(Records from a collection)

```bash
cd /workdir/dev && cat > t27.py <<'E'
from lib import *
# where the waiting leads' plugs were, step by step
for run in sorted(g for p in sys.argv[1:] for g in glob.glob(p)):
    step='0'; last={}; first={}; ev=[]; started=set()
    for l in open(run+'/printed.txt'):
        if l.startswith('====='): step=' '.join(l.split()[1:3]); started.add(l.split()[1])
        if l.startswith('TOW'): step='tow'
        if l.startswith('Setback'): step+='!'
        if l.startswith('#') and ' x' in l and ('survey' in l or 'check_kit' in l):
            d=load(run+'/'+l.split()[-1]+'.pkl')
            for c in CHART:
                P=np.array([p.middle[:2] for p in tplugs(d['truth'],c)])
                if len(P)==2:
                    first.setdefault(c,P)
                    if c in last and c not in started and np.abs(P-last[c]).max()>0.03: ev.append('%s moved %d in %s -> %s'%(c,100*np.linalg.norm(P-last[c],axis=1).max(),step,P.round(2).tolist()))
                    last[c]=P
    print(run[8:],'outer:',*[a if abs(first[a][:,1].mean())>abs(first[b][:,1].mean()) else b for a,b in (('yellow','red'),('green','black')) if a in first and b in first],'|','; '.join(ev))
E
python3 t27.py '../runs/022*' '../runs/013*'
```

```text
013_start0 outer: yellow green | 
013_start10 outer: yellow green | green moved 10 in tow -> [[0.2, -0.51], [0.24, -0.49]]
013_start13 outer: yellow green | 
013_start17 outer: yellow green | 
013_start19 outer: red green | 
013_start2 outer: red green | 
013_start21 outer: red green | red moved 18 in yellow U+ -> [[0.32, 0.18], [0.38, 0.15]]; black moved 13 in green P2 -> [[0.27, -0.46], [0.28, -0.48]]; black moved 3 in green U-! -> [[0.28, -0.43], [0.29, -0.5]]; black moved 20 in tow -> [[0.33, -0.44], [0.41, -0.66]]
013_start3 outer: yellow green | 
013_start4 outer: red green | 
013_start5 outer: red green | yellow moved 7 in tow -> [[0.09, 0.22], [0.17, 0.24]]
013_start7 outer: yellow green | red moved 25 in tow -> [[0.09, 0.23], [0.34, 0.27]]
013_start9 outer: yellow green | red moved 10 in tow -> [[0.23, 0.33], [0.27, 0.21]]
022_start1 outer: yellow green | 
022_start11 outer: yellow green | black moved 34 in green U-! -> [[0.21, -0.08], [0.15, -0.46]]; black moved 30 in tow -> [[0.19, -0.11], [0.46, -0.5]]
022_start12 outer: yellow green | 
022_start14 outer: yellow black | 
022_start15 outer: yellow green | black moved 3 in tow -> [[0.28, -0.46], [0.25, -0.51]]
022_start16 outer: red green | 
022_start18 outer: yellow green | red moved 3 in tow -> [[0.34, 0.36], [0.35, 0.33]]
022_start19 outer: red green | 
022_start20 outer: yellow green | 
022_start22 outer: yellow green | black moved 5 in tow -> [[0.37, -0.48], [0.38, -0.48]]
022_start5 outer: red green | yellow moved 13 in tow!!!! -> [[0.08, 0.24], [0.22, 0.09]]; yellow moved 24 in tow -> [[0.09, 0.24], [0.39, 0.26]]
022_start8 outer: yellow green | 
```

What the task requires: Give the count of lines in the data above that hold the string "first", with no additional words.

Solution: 3